Karla skakała i próbowała mnie dosięgnąć. Mogłam przysiąc, że po jej głupim łbie chodziły już wizje, jak obrywa mnie ze skóry. Strasznie się bałam. Weszłabym wyżej, pokopałby mnie, może nawet śmiertelnie prąd, a jeden, mały ruch i Karla by mnie dosięgnęła.
Zaczęłam krzyczeć. 

-POMOCY ! POMOCY!
- Karla! - ktoś zawołał. - Wracaj do domu!
    Pies przestał skakać i warczeć. Odwróciła się i ze skulonymi uszami podreptała z powrotem do domu.
- Wszystko w porządku?- zapytał zbliżający się do mnie chłopiec. Miał na oko 10 lat.
- Ten durny pies mnie znowu zaatakował. Nie, nie jest w porządku.
- Nie mów tak o Karli.
- Twoja kochana Karla mnie nienawidzi i marzy o zjedzeniu mnie.
- Przesadzasz.
- Ja przesadzam?!
- Jonnie? Co się dzieje? - z domu wybiegła babcia Kristiana, a obok niej mała blondynka.
- Nic babciu, ona mówi ,że Karla chciała ją zabić.
- Głupoty gadasz dziecko. Masz tak samo wybujałą wyobraźnię, jak twoja matka.
- Naprawdę! Ten wściekły pies mnie zaatakował! Gdyby nie ten słup, to Karla by mnie zjadła.
- Gdybyś jej nie prowokowała...
- GDYBYŚ ZAMYKAŁA ŁASKAWIE SWOJĄ BRAMĘ, TO SUKA BY NIE WYSZŁA -odezwał się kobiecy głos za mną. Obok mnie stanęła mama Kristiana. - Julia kochanie, nic ci nie jest? - potrząsnęłam głową na nie. - To nie pierwszy raz. Moje dziecko też się skarży ,że twoja psica go atakuje. Przysięgam ci Violeto, że jeśli to się powtórzy, założę tu kamery i zdobędę dowody, które dostarczę prosto do sądu. A teraz... Miłego dnia Violeto -starsza kobieta odwróciła się, tym samym chowając swoją czerwoną ze złości twarz.

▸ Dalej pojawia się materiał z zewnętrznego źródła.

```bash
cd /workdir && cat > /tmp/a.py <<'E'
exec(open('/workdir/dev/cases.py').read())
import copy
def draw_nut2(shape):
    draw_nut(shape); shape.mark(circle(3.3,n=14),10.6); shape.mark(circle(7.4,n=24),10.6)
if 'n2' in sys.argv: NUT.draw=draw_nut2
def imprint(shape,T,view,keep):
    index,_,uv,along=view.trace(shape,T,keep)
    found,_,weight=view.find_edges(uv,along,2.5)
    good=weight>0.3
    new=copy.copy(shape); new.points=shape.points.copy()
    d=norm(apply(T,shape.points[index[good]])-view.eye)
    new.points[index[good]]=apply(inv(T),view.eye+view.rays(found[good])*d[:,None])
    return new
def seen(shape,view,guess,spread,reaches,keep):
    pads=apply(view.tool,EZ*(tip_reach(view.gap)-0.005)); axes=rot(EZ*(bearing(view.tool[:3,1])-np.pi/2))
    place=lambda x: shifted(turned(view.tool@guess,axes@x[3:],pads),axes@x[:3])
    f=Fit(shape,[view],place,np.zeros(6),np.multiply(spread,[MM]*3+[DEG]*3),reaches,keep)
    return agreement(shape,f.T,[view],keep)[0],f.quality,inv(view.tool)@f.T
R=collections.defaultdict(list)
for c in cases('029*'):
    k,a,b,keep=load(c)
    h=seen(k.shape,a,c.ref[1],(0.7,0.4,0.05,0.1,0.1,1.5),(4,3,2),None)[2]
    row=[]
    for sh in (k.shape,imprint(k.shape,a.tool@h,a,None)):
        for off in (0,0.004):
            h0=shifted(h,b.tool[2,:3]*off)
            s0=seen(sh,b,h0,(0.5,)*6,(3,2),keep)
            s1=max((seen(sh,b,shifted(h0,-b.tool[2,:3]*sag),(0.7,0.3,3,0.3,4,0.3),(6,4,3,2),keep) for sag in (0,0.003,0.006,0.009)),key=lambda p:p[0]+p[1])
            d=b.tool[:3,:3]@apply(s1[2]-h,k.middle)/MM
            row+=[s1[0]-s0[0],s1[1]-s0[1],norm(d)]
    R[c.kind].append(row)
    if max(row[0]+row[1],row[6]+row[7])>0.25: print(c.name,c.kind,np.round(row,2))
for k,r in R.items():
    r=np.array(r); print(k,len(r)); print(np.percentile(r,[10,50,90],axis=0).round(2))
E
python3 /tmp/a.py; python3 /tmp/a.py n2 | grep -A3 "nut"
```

- Cześć ciociu. - mruknął ten chłopiec, Jonnie.
- Dzień dobry Jonnie. Danielle, ale wyrosłaś. Zapraszam was później do mnie do domu. Kupiłam ciastka i colę. Jak będziecie mieli ochotę, to przyjdźcie. - powiedziała także i moja ciocia, po czym poszłyśmy do domu Caro'ów. Zostawiając w tyle Jonniego i Danielle.